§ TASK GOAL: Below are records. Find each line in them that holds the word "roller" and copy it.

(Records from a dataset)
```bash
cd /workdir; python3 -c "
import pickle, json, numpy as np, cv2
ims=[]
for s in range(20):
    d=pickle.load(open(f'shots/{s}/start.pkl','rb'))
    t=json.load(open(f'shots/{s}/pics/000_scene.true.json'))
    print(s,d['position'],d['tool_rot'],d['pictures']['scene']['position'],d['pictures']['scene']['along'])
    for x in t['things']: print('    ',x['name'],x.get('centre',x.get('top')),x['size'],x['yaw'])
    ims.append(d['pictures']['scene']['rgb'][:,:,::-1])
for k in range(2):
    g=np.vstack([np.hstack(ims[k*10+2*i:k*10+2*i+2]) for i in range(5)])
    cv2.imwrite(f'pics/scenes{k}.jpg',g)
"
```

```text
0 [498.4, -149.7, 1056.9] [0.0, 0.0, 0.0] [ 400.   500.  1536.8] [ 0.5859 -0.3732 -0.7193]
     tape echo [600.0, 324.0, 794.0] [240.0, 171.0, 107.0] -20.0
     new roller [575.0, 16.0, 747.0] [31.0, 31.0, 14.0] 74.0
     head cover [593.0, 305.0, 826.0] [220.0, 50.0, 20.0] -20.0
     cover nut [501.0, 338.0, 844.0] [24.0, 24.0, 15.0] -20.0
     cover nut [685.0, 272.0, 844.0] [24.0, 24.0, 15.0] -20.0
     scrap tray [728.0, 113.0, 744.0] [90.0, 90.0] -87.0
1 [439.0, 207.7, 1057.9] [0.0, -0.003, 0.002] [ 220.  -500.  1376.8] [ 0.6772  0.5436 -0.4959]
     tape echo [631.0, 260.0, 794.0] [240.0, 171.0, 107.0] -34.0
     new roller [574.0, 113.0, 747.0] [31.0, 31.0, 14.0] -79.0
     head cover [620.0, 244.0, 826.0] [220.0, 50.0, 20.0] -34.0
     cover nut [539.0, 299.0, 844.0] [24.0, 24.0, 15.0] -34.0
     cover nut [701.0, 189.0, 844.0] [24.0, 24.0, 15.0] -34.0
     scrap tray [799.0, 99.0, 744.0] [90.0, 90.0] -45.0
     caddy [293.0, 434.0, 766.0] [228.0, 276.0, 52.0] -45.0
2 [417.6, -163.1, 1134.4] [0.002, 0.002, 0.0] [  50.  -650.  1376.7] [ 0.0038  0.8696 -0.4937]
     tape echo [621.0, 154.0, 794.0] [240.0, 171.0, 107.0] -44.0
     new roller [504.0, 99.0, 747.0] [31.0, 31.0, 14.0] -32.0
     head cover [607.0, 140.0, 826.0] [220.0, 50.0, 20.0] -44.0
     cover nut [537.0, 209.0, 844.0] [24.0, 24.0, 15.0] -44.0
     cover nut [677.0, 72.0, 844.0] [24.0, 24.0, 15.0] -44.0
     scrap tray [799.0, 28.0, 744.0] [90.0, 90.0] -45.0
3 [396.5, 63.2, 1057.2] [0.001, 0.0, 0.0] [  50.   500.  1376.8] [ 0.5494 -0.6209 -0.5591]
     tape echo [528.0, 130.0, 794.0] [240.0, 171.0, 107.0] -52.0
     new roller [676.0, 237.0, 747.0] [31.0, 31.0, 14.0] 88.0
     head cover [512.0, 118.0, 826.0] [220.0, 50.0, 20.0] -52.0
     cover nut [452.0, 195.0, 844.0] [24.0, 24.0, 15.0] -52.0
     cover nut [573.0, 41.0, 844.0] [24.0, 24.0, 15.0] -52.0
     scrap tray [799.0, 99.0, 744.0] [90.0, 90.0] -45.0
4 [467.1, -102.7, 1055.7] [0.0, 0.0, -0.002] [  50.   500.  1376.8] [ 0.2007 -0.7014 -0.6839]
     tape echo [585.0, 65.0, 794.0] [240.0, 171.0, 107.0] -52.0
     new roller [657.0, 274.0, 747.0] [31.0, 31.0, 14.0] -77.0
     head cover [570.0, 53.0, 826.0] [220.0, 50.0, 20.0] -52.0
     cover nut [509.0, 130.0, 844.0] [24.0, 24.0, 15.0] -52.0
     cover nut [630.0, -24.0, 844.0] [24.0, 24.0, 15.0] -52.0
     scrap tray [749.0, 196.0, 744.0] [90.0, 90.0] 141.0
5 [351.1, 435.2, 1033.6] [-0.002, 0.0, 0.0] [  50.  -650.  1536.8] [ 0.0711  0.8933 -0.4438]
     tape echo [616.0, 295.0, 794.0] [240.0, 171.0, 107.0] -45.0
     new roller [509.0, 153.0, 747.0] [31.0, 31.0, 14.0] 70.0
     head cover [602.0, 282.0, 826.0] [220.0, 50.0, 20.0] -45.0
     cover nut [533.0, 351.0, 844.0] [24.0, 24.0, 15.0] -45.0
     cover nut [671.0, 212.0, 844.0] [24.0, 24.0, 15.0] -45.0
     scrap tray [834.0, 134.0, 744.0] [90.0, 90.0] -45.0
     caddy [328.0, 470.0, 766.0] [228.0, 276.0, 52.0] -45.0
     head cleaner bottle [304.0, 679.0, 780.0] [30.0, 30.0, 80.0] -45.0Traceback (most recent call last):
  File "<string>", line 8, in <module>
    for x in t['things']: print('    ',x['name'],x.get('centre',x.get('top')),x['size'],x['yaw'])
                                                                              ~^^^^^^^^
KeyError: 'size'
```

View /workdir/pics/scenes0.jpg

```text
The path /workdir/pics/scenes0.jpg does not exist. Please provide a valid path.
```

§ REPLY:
     new roller [575.0, 16.0, 747.0] [31.0, 31.0, 14.0] 74.0
     new roller [574.0, 113.0, 747.0] [31.0, 31.0, 14.0] -79.0
     new roller [504.0, 99.0, 747.0] [31.0, 31.0, 14.0] -32.0
     new roller [676.0, 237.0, 747.0] [31.0, 31.0, 14.0] 88.0
     new roller [657.0, 274.0, 747.0] [31.0, 31.0, 14.0] -77.0
     new roller [509.0, 153.0, 747.0] [31.0, 31.0, 14.0] 70.0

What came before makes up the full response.